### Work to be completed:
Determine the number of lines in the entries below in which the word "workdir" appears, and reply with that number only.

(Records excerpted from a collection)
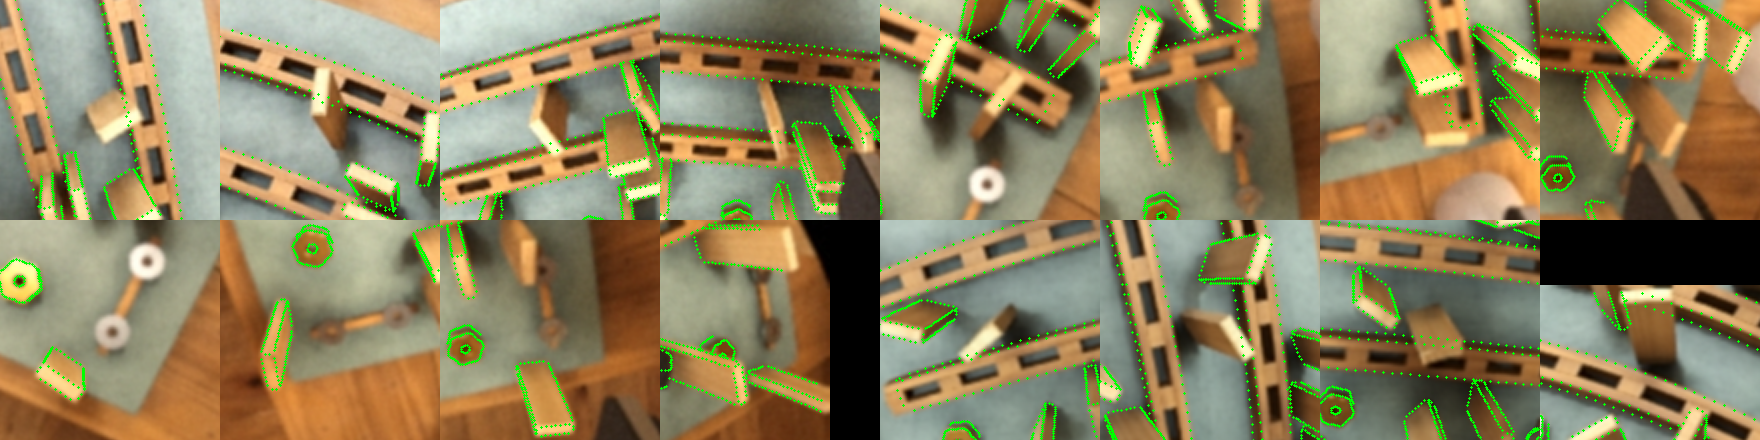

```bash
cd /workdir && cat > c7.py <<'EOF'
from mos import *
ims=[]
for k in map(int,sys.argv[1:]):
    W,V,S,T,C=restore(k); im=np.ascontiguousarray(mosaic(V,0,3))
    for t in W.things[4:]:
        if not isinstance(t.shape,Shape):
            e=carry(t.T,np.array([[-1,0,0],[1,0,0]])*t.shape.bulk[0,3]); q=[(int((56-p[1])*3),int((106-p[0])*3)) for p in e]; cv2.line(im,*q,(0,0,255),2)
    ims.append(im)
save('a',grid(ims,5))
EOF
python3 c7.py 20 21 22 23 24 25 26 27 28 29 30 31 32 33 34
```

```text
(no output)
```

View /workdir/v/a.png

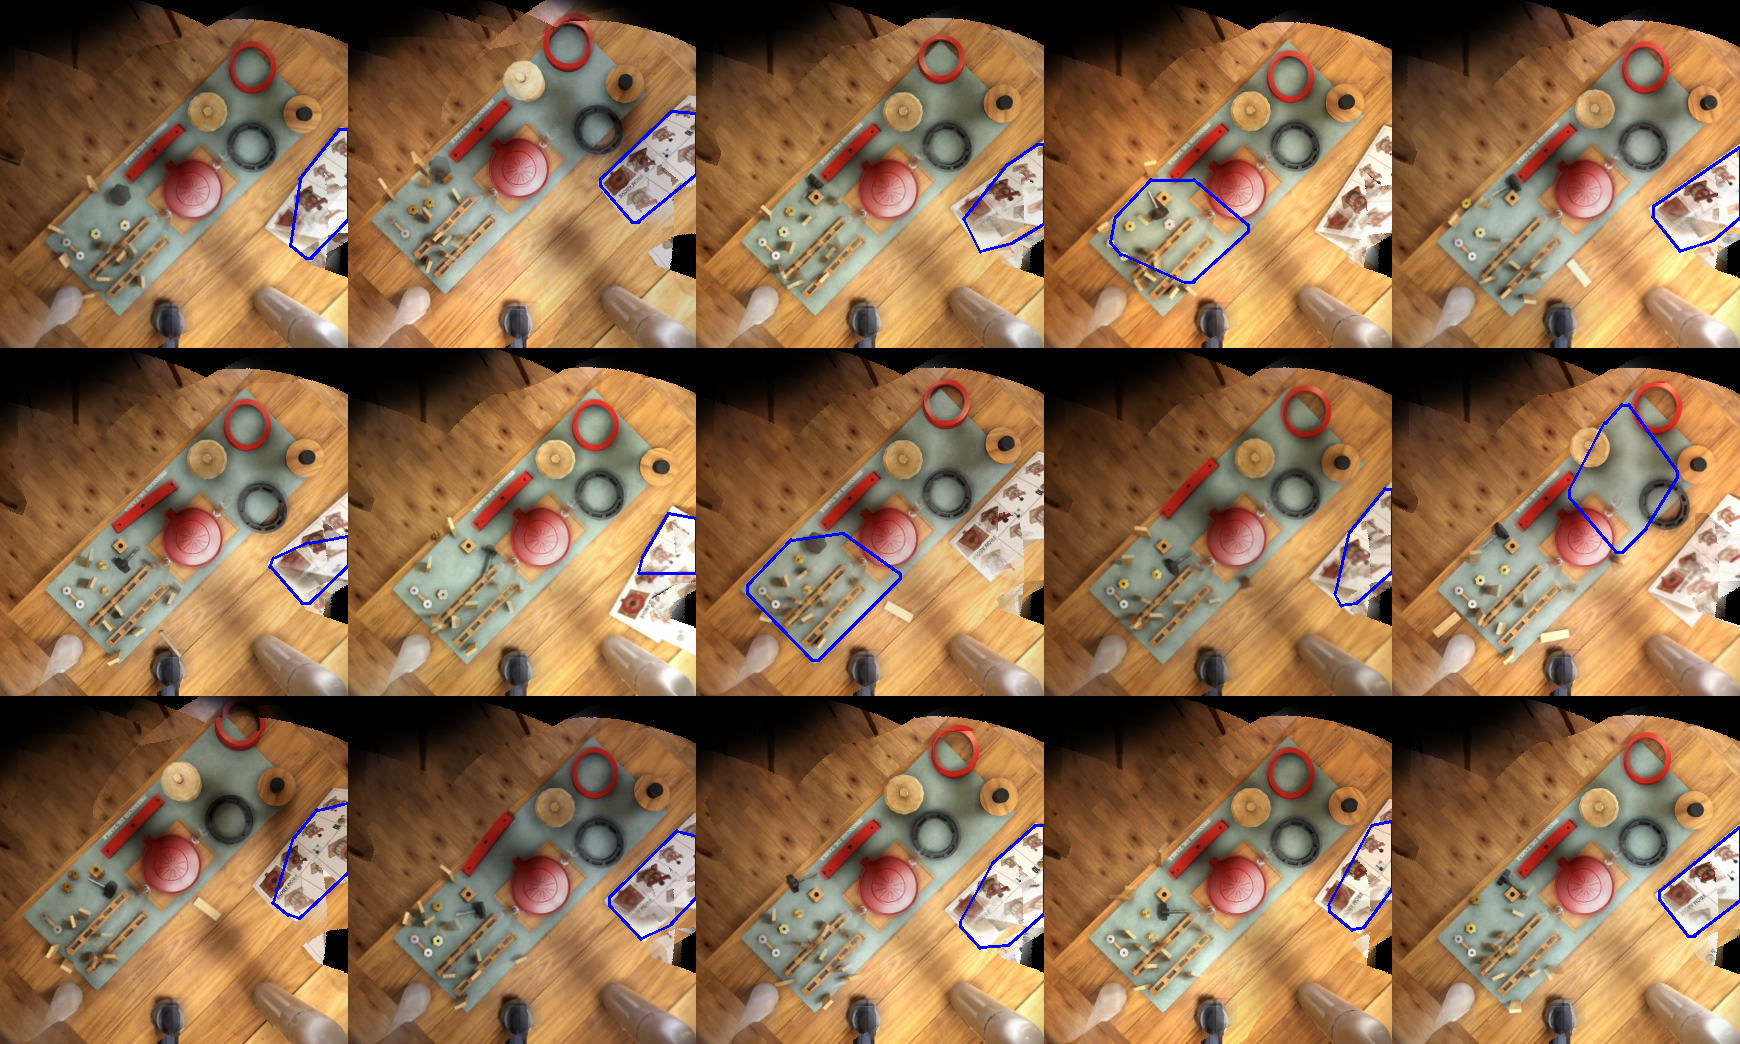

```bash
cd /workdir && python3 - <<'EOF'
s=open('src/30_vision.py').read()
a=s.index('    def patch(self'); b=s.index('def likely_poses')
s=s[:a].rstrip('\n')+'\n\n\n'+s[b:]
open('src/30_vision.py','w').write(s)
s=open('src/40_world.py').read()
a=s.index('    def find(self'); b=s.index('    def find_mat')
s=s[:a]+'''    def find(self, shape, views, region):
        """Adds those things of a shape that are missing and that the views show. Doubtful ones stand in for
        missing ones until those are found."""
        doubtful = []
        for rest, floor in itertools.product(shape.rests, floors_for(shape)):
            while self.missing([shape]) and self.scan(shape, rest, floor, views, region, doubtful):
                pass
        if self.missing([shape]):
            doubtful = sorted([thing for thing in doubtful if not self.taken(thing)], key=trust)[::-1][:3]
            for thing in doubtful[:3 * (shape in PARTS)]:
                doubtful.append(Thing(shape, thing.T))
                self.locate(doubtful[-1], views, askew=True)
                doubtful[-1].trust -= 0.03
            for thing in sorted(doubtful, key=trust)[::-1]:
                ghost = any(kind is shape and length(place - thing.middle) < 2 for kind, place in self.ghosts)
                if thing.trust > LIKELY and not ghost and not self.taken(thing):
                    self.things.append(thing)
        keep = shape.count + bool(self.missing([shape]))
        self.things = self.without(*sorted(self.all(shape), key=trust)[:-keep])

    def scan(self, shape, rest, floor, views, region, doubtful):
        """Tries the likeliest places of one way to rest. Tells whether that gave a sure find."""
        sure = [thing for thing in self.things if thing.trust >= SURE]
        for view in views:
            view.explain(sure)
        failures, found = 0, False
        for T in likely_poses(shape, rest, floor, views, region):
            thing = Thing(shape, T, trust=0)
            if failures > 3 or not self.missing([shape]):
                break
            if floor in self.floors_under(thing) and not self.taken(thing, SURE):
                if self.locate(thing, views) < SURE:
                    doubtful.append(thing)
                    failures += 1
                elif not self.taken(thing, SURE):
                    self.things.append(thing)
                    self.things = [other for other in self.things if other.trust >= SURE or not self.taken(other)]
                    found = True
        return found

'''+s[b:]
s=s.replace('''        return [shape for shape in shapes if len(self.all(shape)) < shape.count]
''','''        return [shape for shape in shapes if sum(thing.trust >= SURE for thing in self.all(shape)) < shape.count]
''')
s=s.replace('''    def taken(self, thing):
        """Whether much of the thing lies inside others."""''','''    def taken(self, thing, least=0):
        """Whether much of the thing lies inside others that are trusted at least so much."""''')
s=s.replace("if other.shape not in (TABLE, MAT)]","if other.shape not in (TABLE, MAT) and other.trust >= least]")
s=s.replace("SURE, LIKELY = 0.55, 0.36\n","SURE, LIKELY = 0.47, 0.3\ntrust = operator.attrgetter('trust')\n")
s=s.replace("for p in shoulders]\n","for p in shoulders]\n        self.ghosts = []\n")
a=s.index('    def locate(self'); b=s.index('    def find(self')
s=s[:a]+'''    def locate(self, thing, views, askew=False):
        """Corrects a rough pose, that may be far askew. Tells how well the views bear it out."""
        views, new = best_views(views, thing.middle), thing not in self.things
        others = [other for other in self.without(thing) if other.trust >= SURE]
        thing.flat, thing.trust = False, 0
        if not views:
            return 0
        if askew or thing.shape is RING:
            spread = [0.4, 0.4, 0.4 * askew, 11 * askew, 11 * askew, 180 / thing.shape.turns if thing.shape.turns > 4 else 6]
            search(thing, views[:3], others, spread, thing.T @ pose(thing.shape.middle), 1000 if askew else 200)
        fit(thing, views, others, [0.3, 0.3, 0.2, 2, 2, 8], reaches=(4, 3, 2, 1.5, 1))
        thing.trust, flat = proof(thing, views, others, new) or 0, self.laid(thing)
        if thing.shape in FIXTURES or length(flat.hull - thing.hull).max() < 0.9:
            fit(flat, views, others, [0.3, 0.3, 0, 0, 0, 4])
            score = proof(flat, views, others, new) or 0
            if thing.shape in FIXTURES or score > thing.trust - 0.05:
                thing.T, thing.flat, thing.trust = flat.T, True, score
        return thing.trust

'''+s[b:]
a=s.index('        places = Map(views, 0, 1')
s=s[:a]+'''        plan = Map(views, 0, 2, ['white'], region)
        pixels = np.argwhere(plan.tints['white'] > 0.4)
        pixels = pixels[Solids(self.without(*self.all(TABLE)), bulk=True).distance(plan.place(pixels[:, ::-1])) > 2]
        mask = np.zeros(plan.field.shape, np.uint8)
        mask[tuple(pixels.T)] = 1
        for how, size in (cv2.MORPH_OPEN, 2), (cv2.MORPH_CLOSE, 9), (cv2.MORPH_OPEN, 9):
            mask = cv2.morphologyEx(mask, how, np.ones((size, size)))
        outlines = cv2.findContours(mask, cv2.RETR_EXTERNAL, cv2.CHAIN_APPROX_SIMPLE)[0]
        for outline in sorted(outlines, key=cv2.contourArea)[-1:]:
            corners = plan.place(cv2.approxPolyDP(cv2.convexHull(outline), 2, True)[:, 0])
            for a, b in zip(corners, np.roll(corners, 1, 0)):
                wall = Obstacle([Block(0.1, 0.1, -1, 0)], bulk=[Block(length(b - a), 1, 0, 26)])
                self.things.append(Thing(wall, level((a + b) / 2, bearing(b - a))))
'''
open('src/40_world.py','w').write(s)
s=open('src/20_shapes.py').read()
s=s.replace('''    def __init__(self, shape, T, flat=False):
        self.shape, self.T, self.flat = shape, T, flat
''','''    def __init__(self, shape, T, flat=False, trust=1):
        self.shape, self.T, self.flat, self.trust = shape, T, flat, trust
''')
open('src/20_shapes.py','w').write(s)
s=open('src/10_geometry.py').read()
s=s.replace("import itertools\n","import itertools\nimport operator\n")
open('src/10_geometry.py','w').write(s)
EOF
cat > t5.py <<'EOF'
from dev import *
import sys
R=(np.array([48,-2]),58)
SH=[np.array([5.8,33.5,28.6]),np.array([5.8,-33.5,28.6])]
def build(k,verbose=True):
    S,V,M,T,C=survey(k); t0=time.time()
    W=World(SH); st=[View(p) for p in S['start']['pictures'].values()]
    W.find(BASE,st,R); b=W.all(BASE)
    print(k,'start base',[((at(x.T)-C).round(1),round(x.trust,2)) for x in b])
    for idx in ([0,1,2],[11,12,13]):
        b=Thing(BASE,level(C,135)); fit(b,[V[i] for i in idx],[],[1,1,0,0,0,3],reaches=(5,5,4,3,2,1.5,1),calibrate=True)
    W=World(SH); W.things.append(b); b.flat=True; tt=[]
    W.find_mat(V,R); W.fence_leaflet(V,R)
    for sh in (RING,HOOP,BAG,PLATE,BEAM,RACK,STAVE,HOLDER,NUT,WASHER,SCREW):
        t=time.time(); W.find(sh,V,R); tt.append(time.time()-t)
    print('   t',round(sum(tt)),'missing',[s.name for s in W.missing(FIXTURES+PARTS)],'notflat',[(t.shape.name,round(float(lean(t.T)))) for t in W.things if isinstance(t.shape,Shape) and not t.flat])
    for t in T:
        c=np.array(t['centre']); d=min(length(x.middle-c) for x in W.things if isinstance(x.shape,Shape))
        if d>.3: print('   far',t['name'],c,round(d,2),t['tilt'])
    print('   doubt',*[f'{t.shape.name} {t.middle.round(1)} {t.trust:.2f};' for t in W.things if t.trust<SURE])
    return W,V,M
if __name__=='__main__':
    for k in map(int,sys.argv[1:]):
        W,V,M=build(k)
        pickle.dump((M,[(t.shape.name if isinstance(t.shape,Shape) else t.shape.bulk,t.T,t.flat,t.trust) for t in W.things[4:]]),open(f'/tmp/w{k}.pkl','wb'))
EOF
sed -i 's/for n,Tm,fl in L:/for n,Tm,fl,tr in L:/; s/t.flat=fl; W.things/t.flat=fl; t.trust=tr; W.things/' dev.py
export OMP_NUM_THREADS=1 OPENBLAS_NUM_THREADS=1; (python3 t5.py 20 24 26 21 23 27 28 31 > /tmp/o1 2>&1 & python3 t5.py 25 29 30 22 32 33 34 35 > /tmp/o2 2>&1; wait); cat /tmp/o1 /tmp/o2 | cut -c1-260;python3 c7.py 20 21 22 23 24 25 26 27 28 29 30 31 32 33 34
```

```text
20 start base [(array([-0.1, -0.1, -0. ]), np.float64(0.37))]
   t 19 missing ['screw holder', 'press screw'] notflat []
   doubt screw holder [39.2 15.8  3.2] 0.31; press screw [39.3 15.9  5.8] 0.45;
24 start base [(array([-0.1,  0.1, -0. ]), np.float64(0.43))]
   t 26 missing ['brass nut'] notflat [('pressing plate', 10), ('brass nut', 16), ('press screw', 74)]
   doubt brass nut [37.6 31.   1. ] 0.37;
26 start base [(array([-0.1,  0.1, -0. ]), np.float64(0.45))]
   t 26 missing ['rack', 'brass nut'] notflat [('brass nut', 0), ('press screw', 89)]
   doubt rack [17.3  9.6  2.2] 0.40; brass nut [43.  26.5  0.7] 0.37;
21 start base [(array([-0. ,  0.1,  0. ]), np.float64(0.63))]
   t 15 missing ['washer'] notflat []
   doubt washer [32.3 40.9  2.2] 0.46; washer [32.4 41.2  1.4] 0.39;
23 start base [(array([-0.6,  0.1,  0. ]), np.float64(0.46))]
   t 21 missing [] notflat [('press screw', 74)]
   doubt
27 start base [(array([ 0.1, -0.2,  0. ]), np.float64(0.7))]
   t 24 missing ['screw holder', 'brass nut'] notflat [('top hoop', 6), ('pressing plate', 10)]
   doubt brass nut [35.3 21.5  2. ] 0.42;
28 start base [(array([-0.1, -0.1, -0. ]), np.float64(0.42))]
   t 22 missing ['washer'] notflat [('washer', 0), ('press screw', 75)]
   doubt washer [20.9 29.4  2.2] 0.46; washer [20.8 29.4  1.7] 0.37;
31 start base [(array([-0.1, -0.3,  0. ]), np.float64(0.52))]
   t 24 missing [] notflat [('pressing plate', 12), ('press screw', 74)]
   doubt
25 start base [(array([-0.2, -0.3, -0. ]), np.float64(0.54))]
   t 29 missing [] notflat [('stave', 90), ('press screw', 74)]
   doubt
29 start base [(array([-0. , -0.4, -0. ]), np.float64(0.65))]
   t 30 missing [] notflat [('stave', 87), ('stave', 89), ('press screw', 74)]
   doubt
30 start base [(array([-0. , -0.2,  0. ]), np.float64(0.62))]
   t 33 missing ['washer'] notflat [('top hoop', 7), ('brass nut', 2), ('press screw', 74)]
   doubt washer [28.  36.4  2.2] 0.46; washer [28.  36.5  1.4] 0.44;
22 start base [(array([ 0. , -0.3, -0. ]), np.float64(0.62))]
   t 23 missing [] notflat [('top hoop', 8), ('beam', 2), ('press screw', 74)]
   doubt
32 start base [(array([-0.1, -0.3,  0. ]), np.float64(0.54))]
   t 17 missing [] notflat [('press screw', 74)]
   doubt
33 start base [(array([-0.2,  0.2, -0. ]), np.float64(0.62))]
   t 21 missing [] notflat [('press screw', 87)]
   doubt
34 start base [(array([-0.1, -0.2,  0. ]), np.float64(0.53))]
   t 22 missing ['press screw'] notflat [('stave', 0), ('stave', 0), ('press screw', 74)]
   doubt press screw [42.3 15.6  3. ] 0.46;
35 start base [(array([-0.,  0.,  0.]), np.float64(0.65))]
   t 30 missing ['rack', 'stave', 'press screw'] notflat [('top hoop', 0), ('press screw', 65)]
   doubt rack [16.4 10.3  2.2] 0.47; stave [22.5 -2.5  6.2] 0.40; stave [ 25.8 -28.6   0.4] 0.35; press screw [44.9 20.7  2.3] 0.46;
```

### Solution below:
3